Bhattacharya Oindrila, Ortiz Irma, Hendricks Nathan, Walling Linda L
Department of Botany and Plant Sciences, University of California, Riverside, Riverside, CA, United States.
Institute of Integrative Genome Biology, University of California, Riverside, Riverside, CA, United States.
Front Plant Sci. 2023 Aug 28;14:1020275. doi: 10.3389/fpls.2023.1020275. eCollection 2023.
Tomato () is a model species for studying fruit development, wounding, herbivory, and pathogen attack.
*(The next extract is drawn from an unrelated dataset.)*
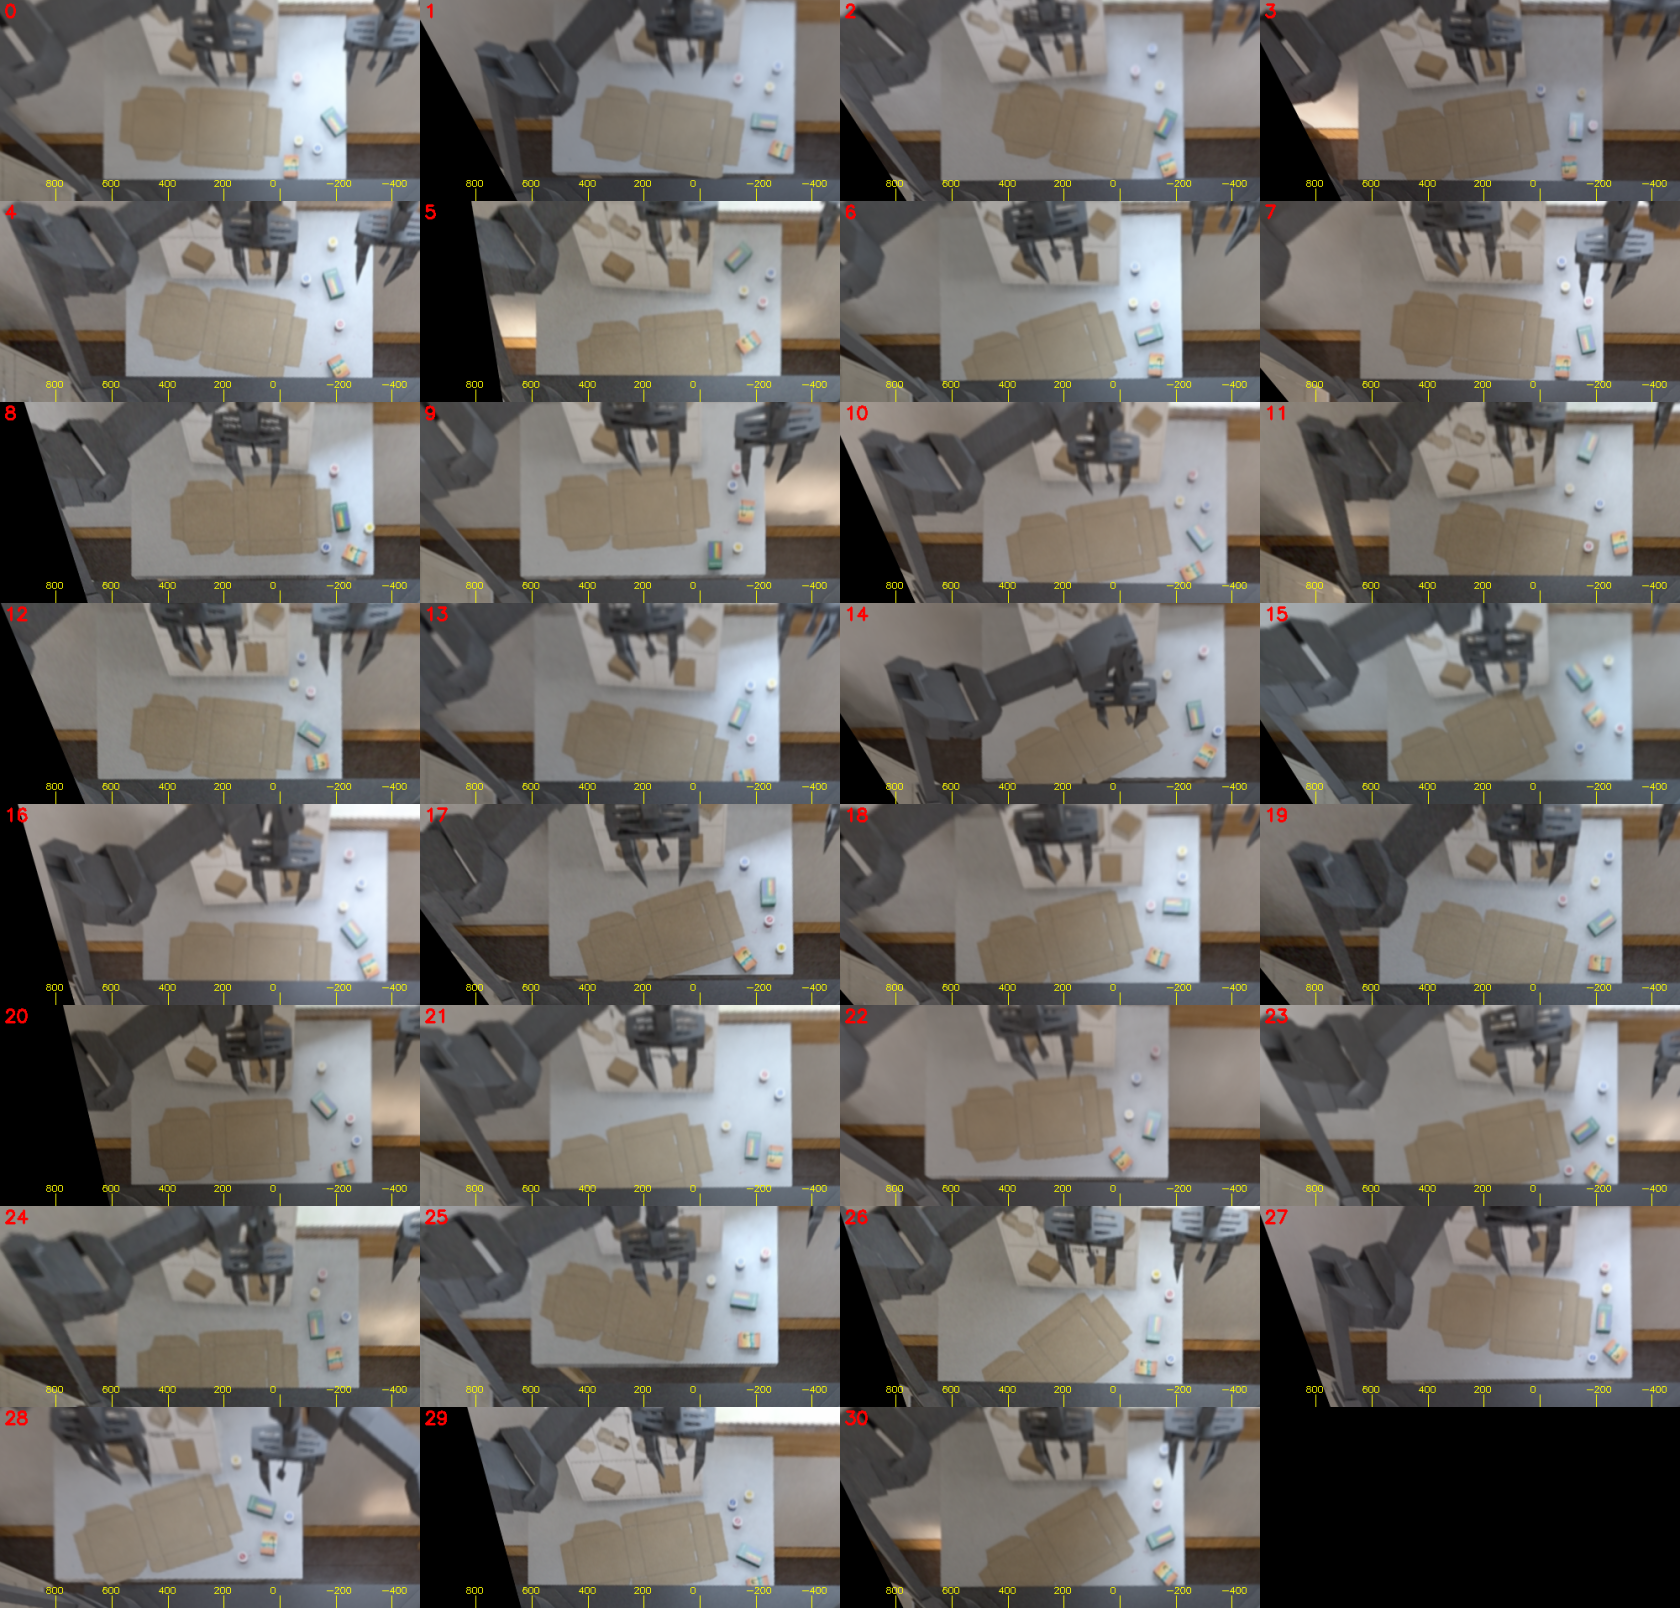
Despite tomato's world-wide economic importance and the role of chloroplasts as metabolic hubs and integrators of environmental cues, little is known about the stromal proteome of tomato. Using a high-yielding protocol for chloroplast and stromal protein isolation, MudPIT nano-LC-MS/MS analyses, a robust in-house protein database (the Atlas) for predicting the plastid localization of tomato proteins, and rigorous selection criteria for inclusion/exclusion in the stromal proteome, we identified 1,278 proteins of the tomato stromal proteome. We provide one of the most robust stromal proteomes available to date with empirical evidence for 545 and 92 proteins not previously described for tomato plastids and the Arabidopsis stroma, respectively. The relative abundance of tomato stromal proteins was determined using the exponentially modified protein abundance index (emPAI). Comparison of the abundance of tomato and Arabidopsis stromal proteomes provided evidence for the species-specific nature of stromal protein homeostasis. The manual curation of the tomato stromal proteome classified proteins into ten functional categories resulting in an accessible compendium of tomato chloroplast proteins. After curation, only 91 proteins remained as unknown, uncharacterized or as enzymes with unknown functions. The curation of the tomato stromal proteins also indicated that tomato has a number of paralogous proteins, not present in Arabidopsis, which accumulated to different levels in chloroplasts. As some of these proteins function in key metabolic pathways or in perceiving or transmitting signals critical for plant adaptation to biotic and abiotic stress, these data suggest that tomato may modulate the bidirectional communication between chloroplasts and nuclei in a novel manner. The stromal proteome provides a fertile ground for future mechanistic studies in the field of tomato chloroplast-nuclear signaling and are foundational for our goal of elucidating the dynamics of the stromal proteome controlled by the solanaceous-specific, stromal, and wound-inducible leucine aminopeptidase A of tomato.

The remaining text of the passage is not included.